Halima e Fatina sono madre e figlia. Halima ha conosciuto il Libano in tutte le sue fasi. È cresciuta in un Paese dove si stava bene. Un Paese pacifico, moderno, alla moda e pieno di turisti. Ce lo descrive come la Dubai di oggi, dove bastava girare per le città per incontrare persone da ogni dove. “Ricordo la bellezza del Libano prima della guerra. La zona di Beirut, in generale del Governato del Monte Libano, era una zona turistica sempre piena di persone che provenivano da tutto il mondo arabo. La vita notturna era all’ordine del giorno. Beirut veniva chiamata ‘Om el Donya, la Madre del Mondo”.
“Io sono originaria del Jiyeh, una piccola cittadina affacciata sul mare che si trova a 23 km a Sud di Beirut, da dove invece viene la famiglia di mio marito. Abbiamo vissuto nella capitale per un po’, quando avevamo ancora un solo figlio, poi attorno al ‘72, ci siamo trasferiti nel mio paese, accanto alla mia famiglia e lì è nata Fatina Vivevamo bene, facevamo una vita normale come tutte le famiglie di tutto il mondo. Casa, lavoro, svago. Mio marito si recava ogni giorno a lavoro a Beirut e spesso ci capitava di andare a visitare la sua famiglia”.

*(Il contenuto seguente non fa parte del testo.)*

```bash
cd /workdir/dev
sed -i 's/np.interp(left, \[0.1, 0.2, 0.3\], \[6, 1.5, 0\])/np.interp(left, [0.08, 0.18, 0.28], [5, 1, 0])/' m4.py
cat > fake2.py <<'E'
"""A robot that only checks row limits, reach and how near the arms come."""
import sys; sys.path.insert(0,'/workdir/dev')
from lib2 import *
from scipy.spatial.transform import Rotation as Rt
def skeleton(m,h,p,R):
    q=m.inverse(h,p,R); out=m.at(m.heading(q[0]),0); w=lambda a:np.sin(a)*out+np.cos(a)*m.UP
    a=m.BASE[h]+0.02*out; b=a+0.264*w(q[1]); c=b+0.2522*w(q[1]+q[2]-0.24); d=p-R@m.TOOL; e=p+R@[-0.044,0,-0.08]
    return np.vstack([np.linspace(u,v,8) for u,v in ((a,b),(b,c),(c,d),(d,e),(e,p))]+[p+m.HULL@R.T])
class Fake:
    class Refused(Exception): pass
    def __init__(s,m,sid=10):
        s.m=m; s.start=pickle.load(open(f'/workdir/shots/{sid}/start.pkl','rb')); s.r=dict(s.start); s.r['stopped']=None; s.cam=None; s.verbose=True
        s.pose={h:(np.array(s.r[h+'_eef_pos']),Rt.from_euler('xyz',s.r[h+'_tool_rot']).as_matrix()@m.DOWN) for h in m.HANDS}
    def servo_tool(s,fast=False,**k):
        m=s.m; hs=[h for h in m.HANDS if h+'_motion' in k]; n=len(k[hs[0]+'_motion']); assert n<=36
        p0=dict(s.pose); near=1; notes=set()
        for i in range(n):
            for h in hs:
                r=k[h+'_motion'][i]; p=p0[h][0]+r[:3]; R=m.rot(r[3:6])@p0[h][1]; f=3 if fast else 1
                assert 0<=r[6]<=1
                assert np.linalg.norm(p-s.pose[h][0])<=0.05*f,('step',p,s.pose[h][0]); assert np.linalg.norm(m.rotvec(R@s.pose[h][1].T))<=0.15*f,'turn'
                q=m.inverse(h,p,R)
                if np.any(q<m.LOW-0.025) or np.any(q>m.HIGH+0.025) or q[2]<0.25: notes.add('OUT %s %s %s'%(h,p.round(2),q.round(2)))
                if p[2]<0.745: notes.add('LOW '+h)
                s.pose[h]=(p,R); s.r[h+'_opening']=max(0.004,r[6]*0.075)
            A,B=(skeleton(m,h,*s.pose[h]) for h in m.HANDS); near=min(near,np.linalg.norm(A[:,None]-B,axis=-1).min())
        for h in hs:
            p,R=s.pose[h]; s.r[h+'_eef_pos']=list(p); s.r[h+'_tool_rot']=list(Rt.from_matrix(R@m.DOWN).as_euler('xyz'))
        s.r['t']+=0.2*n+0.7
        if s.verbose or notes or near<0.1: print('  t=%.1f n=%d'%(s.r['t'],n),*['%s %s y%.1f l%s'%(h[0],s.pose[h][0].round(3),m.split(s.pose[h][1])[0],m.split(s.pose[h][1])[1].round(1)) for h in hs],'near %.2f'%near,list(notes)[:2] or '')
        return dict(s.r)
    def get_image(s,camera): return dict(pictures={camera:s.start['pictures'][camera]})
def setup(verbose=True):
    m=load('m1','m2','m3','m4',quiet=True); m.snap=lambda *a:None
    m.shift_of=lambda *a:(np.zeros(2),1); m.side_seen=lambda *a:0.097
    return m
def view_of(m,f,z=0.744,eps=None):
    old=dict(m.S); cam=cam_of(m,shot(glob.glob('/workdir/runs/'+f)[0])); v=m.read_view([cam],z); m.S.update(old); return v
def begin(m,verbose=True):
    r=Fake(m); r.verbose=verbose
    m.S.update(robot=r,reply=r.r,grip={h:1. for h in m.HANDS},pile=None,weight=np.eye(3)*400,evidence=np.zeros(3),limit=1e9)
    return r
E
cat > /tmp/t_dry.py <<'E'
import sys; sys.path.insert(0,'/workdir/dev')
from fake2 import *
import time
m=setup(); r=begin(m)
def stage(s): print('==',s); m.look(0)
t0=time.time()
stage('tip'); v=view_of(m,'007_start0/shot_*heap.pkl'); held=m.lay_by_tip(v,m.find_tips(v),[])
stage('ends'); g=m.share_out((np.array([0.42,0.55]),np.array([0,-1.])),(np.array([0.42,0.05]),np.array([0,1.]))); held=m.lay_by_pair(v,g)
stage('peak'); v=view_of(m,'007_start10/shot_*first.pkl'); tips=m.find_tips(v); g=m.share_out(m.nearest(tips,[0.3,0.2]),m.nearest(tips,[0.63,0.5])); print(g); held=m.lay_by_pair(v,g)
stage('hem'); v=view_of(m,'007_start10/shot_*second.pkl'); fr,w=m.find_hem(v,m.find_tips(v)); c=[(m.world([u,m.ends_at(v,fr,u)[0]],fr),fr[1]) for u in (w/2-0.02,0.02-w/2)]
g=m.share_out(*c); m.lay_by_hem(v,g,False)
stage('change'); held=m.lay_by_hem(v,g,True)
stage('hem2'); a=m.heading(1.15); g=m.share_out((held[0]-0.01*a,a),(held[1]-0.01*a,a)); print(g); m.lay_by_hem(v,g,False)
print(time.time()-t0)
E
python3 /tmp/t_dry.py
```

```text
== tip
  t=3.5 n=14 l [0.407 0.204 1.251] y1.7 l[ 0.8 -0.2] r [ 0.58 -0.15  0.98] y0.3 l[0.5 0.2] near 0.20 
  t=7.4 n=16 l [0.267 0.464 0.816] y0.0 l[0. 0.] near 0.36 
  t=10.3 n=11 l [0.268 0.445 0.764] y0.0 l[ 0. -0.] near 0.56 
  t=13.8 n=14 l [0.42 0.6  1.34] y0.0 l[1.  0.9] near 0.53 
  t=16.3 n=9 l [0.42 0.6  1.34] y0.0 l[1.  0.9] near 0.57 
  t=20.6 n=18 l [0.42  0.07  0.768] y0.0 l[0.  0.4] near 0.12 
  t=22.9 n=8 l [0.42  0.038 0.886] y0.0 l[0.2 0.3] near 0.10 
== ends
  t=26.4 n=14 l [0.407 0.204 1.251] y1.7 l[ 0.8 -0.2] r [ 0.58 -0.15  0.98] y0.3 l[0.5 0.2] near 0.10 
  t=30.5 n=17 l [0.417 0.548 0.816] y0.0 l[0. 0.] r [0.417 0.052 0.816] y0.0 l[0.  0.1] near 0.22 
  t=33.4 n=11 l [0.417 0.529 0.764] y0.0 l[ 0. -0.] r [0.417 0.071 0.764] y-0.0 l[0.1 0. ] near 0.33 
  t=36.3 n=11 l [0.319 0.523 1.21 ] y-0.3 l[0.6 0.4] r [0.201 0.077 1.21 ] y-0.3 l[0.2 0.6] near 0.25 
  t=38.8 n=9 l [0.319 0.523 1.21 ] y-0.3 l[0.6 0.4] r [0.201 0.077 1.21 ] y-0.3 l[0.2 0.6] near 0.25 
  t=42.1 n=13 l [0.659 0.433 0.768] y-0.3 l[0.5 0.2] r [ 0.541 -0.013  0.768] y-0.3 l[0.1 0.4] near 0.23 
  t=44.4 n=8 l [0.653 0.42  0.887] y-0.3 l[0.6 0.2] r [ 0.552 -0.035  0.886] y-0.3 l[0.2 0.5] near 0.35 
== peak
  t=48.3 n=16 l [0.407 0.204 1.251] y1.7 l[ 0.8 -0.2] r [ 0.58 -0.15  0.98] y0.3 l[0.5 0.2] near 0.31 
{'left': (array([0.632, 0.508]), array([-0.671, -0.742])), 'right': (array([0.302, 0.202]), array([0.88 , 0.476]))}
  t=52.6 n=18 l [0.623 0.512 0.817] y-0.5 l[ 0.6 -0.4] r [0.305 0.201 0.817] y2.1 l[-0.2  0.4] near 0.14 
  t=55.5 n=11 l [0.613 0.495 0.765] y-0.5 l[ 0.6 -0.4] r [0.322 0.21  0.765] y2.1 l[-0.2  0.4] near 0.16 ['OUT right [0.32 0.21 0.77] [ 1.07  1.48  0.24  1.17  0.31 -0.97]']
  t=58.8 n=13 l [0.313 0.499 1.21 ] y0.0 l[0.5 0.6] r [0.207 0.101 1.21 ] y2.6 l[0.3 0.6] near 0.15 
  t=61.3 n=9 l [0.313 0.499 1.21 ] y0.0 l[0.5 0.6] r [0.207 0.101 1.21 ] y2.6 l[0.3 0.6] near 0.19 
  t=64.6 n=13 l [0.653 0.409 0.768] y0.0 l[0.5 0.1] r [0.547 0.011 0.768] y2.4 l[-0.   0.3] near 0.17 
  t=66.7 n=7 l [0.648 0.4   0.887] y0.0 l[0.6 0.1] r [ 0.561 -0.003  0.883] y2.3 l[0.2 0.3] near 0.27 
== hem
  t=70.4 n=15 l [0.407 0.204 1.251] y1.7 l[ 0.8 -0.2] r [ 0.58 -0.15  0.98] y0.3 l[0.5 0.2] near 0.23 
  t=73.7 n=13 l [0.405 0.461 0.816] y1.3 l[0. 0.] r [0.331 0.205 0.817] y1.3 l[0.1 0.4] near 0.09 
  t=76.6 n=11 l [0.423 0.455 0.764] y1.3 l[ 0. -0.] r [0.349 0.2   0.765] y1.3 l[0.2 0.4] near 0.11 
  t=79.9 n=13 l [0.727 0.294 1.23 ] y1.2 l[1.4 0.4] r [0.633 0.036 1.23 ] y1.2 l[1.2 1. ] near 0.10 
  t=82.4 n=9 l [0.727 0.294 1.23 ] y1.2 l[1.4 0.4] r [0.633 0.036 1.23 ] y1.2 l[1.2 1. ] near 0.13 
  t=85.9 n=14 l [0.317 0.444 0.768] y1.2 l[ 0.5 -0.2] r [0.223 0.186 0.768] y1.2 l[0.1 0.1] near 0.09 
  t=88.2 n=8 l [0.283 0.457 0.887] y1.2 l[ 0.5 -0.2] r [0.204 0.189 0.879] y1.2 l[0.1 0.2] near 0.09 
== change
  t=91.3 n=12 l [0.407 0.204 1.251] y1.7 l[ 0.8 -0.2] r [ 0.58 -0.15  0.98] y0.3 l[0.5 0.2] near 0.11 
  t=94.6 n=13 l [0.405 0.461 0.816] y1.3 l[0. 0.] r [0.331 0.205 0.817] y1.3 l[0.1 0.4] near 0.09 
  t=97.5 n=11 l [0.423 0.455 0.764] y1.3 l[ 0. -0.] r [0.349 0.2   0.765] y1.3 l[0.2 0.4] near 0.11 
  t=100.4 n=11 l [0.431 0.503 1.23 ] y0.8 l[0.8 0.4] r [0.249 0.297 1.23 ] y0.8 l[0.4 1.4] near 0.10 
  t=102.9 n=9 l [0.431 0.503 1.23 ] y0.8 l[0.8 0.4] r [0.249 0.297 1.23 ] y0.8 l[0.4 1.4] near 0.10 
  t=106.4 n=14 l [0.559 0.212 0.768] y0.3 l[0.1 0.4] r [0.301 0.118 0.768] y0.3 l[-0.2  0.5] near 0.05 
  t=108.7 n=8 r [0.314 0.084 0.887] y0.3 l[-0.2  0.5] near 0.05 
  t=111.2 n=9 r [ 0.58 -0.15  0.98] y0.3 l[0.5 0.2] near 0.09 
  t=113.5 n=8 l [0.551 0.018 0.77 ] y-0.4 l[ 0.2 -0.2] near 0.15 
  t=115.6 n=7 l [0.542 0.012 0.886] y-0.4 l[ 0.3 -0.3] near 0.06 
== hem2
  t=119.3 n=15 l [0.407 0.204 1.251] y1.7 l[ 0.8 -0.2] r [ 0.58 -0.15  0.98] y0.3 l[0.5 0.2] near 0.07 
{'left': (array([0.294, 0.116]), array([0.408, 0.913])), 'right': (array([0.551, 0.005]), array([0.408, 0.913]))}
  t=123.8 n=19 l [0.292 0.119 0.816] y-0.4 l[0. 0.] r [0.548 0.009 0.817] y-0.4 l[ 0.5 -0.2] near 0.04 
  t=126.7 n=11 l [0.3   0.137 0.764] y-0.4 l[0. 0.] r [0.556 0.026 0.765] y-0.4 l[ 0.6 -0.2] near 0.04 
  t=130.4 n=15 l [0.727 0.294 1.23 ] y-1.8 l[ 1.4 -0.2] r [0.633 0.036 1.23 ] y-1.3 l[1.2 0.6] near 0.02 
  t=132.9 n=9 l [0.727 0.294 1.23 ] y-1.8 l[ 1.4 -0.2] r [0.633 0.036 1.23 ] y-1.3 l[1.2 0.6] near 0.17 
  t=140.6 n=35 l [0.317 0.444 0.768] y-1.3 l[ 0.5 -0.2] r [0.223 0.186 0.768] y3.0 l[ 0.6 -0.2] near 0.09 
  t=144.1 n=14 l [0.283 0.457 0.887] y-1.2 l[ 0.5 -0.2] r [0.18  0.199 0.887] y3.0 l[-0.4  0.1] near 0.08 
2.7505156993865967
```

Ma quella vita tranquilla da lì a poco iniziò a scontrarsi con le prime difficoltà e le prime tensioni. Tensioni che con il tempo si accumularono e sfociarono in un tragico evento: il 13 aprile del 1975, un bus che trasportava profughi palestinesi diretto al campo profughi di Tal el Zaatar a Nord-Est di Beirut, fu preso di mira nel quartiere di Ein el Roummani e venne coinvolto in una sparatoria che uccise quasi una trentina di passeggeri.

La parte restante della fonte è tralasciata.